The problem Microsoft attempts to address in Restricted SharePoint Search is Copilot’s marvelous ability to find and reuse text. Any document stored in SharePoint Online or OneDrive for Business that’s available to the signed-in account can be used by Copilot to generate responses to user prompts. Copilot only sees words. It has no sense of importance, accuracy, obsolescence, or usefulness. Humans acquire the ability to detect problems in written content through years of practice. The current generation of AI assistants focuses on words, not context.

There wouldn’t be an issue if humans stored perfect information in SharePoint Online and OneDrive for Business. Perfect input data usually leads to good results. Messy input data leads elsewhere. And the data stored in Microsoft 365 repositories is often messy, imprecise, inaccurate, or misleading. It is the digital debris or digital rot that afflicts so many tenants.

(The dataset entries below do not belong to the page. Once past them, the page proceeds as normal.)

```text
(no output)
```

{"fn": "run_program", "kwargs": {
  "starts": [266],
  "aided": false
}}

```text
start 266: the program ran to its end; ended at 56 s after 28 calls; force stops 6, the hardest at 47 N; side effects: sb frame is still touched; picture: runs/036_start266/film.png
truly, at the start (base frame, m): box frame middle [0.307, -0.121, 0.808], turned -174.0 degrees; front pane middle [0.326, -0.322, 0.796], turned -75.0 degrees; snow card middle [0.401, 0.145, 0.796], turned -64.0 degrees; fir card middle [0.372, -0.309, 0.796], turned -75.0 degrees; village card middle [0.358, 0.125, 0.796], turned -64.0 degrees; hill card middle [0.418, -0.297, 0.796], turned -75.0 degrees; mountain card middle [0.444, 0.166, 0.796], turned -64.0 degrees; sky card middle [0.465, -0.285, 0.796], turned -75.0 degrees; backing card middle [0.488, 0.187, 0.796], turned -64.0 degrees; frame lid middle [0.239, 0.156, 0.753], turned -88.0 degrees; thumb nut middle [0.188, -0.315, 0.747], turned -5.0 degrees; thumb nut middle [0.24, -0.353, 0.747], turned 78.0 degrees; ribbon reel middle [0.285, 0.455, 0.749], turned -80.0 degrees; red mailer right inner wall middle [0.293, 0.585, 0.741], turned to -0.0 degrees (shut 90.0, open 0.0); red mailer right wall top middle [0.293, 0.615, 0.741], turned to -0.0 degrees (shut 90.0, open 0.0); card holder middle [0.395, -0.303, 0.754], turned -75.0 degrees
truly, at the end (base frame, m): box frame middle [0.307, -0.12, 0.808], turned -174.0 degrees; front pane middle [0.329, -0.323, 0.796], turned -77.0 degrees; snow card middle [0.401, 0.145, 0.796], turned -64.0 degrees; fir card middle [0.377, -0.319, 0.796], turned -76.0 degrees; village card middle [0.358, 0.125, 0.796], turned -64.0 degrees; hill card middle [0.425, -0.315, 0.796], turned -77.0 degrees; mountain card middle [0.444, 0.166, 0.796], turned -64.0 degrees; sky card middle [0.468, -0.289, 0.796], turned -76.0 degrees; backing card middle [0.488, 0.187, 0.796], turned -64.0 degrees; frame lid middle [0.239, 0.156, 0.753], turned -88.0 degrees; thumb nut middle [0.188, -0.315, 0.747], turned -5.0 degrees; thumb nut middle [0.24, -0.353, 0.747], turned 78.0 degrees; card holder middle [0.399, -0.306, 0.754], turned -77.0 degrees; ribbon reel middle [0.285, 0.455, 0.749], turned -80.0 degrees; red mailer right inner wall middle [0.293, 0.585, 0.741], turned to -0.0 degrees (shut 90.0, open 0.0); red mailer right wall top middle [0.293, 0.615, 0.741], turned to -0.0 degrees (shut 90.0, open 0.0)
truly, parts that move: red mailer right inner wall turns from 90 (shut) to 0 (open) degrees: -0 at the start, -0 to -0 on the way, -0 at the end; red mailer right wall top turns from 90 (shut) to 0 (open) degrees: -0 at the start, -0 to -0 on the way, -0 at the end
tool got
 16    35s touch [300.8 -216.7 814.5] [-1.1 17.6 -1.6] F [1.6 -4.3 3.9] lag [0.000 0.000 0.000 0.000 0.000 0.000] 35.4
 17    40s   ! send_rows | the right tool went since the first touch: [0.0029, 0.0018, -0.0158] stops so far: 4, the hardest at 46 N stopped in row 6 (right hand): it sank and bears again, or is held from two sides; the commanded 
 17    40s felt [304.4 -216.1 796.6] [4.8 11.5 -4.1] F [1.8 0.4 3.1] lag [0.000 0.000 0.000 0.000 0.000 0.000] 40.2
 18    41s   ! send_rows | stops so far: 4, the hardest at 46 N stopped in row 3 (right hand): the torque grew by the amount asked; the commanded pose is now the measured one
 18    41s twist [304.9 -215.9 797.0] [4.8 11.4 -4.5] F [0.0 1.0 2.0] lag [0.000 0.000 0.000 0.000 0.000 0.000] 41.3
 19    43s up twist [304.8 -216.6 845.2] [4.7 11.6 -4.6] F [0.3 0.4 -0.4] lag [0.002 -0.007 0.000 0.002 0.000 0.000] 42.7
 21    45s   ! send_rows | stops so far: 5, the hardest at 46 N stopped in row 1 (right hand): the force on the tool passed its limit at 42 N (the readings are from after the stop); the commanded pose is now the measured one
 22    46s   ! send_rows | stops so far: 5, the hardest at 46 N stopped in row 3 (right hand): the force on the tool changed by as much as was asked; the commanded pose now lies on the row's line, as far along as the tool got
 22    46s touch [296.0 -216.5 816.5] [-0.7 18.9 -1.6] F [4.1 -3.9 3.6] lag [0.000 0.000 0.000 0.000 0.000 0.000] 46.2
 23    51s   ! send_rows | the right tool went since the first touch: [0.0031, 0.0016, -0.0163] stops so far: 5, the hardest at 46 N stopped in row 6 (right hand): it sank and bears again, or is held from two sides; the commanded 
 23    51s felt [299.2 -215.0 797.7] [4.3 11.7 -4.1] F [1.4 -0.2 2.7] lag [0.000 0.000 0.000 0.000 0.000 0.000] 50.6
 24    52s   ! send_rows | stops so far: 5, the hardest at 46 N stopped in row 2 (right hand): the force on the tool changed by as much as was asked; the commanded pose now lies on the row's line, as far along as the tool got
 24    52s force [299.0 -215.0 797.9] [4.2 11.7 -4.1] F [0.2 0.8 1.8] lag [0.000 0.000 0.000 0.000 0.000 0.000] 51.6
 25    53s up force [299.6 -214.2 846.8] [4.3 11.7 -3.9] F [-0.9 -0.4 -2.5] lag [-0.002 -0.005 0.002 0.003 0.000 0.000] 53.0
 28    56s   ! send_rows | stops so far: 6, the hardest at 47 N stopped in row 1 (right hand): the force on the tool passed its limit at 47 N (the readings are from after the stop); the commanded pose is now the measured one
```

When we worked with paper filing cabinets, it was common practice to remove old material. Today, we leave documents and files to molder, buried at the bottom of folders, and invisible to the UIs that we use to interact with SharePoint Online and OneDrive for Business. Out of sight and out of mind is very accurate when it comes to old documents, presentations, worksheets, PDFs, and other files. And until now, having a layer of digital debris at the bottom of sites didn’t matter very much.

But Microsoft Search indexes the old stuff along with the new, and when Copilot queries the Graph to find suitable information to help it ground user prompts, the likelihood exists that Copilot will consume and reuse digital debris in its responses. And it could be true that a document written in 2016 remains the definitive treatment of a topic, but on the other hand, it might not.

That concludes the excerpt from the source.